Норма отдавала себе отчет в том, что Герд с Фанни во многом ей помогли, и поэтому покорно отвечала на вопросы, сколько знаков в минуту она печатает и когда будет экзамен по специальности, любит ли она больше ходить в кино или на танцы. Она не отрицала, что и впоследствии они заботились о ней. Одаривали ее на день рождения, приглашали на свои праздники. Когда они во время отпуска поженились, Норма послала им телеграмму. Через некоторое время они сообщили Норме, что у нее родился первый племянник. Норма заходила к ним еще несколько раз. Но время на визиты — до той минуты, когда она поднималась и вежливо прощалась, — постоянно сокращалось.
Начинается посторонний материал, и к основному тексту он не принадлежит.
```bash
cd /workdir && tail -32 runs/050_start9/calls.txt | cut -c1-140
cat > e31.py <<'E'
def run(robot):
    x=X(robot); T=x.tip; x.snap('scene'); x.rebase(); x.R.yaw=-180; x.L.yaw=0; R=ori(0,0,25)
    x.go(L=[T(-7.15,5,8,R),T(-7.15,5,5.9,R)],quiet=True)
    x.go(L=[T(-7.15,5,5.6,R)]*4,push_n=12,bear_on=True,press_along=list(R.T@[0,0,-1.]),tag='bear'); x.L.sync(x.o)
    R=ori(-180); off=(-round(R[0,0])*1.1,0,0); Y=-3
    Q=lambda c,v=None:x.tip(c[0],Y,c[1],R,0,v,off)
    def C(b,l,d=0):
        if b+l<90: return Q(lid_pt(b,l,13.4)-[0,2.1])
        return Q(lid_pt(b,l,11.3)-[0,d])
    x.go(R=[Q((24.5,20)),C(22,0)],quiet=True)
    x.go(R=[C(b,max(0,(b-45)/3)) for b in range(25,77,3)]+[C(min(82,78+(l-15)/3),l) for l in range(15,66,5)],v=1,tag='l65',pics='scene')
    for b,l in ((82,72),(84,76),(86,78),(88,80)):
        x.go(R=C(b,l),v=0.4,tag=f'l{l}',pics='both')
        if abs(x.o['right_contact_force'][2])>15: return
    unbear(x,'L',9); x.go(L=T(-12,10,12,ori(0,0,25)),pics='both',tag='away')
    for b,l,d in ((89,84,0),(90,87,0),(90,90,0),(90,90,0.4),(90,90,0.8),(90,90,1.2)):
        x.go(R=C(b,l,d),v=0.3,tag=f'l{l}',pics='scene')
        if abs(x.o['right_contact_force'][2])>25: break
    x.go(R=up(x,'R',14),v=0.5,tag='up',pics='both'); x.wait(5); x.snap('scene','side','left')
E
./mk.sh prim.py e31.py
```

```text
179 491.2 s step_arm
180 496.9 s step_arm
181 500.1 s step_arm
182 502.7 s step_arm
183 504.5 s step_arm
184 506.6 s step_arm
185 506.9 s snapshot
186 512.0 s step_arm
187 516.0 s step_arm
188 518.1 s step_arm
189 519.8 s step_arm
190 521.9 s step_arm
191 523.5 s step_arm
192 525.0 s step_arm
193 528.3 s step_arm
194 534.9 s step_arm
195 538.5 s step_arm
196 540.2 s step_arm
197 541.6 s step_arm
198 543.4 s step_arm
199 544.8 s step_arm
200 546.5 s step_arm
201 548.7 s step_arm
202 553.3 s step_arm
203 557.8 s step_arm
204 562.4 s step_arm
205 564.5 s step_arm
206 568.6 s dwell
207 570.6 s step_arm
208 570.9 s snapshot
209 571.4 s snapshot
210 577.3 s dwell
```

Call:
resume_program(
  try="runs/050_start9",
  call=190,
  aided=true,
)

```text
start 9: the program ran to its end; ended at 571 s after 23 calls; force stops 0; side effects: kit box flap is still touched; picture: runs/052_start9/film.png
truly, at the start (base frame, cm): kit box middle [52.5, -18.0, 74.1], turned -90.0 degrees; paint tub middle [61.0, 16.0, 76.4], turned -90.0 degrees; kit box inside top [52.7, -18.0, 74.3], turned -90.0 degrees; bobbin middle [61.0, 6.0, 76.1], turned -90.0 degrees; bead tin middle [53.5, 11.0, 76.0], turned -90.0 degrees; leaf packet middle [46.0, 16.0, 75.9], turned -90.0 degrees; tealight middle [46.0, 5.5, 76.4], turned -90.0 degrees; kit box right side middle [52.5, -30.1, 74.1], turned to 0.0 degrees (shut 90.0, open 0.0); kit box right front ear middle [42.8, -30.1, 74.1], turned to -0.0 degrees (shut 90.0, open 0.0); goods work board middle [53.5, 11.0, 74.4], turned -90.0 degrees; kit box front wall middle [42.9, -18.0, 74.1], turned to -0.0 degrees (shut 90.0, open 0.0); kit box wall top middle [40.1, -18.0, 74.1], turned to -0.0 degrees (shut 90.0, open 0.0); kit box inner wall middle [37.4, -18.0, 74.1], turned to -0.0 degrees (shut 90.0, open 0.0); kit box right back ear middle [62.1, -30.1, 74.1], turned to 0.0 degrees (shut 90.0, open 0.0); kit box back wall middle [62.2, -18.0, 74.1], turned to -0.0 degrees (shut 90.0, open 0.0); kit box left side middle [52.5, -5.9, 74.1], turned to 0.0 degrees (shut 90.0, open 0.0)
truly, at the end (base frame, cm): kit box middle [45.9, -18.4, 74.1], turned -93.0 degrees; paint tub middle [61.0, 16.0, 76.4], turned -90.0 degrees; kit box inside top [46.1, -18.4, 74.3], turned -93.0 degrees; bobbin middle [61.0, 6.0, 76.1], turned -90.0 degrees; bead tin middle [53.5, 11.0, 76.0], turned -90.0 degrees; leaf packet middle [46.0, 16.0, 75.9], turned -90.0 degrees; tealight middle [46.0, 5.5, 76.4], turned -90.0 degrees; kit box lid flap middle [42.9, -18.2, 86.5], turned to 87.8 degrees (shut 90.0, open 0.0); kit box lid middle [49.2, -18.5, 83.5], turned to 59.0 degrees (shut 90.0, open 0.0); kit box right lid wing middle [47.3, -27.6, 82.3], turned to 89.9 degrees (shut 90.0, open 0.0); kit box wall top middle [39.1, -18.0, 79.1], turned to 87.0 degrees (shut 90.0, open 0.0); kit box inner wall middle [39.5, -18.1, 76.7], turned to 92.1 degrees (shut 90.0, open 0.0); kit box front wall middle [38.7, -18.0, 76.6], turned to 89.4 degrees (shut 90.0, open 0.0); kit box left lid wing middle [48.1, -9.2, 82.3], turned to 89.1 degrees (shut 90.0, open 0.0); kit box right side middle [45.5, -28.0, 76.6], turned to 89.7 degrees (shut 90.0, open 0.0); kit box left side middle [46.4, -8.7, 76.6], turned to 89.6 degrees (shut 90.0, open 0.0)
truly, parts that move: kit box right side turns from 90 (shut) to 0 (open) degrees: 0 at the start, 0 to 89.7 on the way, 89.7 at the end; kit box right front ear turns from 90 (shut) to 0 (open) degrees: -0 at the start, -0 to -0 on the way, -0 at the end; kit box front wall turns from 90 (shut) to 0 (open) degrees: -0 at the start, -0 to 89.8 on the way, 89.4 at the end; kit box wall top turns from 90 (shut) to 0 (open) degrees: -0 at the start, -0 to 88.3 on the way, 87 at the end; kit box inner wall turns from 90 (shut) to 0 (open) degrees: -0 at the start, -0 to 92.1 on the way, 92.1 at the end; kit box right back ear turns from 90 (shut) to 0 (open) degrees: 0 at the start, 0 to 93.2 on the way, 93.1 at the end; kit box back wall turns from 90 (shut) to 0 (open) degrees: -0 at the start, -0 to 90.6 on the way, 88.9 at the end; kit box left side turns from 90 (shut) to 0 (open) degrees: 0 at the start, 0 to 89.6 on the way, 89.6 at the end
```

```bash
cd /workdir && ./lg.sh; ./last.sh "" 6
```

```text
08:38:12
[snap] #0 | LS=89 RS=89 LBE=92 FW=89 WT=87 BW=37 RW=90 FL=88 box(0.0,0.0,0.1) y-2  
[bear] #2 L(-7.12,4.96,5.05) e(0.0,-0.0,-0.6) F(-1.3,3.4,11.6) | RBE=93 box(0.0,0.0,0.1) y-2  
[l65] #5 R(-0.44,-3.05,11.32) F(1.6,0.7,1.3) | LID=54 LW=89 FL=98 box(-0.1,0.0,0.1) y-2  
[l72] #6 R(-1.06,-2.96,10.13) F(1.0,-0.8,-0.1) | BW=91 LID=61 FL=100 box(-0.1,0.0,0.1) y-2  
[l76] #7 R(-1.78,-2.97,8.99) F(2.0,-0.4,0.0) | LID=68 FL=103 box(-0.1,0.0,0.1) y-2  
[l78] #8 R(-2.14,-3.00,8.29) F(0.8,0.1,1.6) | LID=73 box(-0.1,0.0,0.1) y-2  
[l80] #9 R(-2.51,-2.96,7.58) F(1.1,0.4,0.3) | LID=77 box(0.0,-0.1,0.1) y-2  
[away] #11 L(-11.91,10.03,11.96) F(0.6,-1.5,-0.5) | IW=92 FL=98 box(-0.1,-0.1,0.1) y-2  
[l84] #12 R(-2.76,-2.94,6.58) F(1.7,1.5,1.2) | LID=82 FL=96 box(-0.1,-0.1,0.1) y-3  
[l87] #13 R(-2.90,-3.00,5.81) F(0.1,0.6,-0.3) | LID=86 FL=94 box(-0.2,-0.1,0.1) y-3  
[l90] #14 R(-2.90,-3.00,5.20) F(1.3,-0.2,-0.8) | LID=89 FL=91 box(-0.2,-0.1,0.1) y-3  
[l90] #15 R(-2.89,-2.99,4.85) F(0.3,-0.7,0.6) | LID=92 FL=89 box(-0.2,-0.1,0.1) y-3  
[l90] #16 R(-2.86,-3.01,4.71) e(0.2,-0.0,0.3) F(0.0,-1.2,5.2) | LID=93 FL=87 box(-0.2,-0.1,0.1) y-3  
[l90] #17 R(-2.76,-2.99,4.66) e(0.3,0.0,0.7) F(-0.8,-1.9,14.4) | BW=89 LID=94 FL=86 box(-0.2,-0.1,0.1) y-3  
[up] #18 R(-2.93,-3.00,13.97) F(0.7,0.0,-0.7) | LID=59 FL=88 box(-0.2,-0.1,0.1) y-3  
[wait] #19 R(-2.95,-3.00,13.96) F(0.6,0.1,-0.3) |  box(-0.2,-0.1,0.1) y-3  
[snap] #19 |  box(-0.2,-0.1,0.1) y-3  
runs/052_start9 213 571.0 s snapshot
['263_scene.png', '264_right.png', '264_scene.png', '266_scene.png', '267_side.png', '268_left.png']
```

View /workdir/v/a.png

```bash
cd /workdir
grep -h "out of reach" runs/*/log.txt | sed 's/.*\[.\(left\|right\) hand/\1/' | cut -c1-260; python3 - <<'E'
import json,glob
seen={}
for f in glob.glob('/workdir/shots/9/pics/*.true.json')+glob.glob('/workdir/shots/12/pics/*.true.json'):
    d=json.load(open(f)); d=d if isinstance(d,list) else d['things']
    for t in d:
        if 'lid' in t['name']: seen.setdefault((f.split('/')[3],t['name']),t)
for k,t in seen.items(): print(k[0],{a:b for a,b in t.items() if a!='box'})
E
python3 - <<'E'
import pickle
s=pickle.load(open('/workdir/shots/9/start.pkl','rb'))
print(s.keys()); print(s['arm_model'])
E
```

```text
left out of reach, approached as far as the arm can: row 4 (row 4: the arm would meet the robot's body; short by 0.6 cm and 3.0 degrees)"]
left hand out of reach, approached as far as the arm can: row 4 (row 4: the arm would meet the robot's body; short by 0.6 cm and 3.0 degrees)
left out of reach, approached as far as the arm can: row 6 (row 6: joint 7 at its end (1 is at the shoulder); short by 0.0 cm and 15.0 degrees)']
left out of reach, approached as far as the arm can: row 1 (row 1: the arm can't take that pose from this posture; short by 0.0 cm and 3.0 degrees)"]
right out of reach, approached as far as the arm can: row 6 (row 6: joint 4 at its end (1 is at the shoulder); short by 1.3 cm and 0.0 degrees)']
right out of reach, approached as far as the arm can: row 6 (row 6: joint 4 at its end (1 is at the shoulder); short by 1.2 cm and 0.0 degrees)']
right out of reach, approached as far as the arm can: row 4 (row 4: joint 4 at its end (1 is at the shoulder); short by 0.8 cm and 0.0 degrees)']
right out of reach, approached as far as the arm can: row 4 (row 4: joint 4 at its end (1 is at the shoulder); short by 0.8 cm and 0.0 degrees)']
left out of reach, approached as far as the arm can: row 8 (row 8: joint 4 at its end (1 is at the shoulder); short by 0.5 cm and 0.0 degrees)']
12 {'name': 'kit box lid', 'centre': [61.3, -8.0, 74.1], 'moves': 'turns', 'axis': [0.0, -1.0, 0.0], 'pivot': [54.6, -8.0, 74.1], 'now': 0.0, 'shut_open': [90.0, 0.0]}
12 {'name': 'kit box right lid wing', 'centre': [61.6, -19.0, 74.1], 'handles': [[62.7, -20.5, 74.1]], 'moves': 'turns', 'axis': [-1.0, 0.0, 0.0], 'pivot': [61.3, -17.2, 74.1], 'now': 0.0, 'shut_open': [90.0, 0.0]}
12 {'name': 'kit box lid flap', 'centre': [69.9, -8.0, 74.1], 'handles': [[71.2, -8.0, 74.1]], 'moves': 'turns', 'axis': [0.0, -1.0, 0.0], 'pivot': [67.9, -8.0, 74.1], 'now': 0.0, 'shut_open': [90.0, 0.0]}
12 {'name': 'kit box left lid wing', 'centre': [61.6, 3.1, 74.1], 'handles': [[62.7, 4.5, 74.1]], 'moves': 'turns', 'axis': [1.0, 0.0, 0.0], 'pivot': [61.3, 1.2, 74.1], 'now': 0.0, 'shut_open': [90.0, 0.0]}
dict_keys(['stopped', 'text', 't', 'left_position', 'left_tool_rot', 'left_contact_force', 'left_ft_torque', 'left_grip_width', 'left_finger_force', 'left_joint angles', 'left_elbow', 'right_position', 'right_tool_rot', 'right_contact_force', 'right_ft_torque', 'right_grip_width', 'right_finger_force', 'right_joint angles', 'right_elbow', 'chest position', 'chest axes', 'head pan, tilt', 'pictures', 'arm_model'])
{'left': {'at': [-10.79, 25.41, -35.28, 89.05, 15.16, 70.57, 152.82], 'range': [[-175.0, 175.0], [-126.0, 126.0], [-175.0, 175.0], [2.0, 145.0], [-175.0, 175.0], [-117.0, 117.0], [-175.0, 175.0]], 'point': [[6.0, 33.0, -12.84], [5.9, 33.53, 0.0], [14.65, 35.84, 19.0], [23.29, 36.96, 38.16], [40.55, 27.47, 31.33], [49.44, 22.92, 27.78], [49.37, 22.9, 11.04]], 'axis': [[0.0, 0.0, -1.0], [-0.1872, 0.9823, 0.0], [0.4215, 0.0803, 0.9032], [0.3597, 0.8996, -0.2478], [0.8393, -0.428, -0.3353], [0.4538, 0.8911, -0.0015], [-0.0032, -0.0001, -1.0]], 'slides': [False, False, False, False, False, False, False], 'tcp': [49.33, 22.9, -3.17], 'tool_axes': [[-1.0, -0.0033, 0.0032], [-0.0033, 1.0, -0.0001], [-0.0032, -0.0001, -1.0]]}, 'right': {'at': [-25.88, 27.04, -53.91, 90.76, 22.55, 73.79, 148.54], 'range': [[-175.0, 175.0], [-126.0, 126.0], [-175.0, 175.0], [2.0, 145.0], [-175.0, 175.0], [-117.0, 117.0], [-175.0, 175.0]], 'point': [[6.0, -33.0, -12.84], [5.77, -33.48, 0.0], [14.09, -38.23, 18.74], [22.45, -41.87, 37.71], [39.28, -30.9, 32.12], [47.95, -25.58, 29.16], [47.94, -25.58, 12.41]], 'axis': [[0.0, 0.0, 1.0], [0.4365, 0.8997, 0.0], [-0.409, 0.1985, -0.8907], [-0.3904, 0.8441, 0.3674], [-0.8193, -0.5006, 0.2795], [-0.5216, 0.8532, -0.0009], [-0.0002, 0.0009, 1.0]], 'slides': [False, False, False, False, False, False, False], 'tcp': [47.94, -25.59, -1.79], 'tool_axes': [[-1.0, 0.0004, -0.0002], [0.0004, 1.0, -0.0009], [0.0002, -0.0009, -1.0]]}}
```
Она и представления не имела, что Фанни работает в бюро «тастоматов», и тут, после окончания учения, ей предлагают перейти в типографию. На моторном заводе, где Норма получила специальность, не оказалось свободного места для машинистки. И она сменила место работы. Отныне каждый рабочий день начинался с просмотра рукописей. Они лежали стопкой, одна на другой. «Искорка», «Эхо», «Импульс», рукописи из этих и доброй дюжины других заводских многотиражек, которые они перепечатывали утром, а после обеда приходили рукописи вечерних газет. Машинки жужжали. Она печатала. «Искорка», вид шрифта, размер шрифта, ширина шрифта… «Поздравления товарищу Ноше»… или «Общезаводское собрание: полный успех».
За «тастоматом», позади нее, сидела Фанни. Фанни, которая подобно Норме набирала на «тастомате» «Искорку», «Эхо», «Импульс», каждый день по восемь часов пятнадцать минут писала поздравления товарищам Ноше, Шпиралла, Леману или «Общезаводское собрание: полный успех». Иногда — доклады, заставлявшие ее пальцы неотрывно бегать по клавиатуре несколько часов, все они были похожи один на другой. Иногда — протесты, иногда — курьезные сообщения. После работы Фанни поджидал Герд, ее жизнь была ограничена кругом домашних забот. Она не знала, что однажды холодным дождливым днем Норма стояла в каких-то двух-трех шагах от нее у проходной типографии. Лицо Фанни, усталое и бледное, вдруг ожило: она увидела торопившегося ей навстречу Герда. Джинсы на нем были точно такие, как в детстве. Он нежно провел рукой по волосам Фанни, успевшим намокнуть на дожде, и склонился над ней, как бы защищая от немилосердно хлещущего дождя. Так они и пошли, о чем-то оживленно переговариваясь на ходу.
Вспоминая потом Герда и Фанни, Норма всякий раз видела перед собой эту картину, только эту одну, и в один прекрасный день она написала на чистом листе бумаги не «поздравляем товарища такого-то», а заявление об уходе.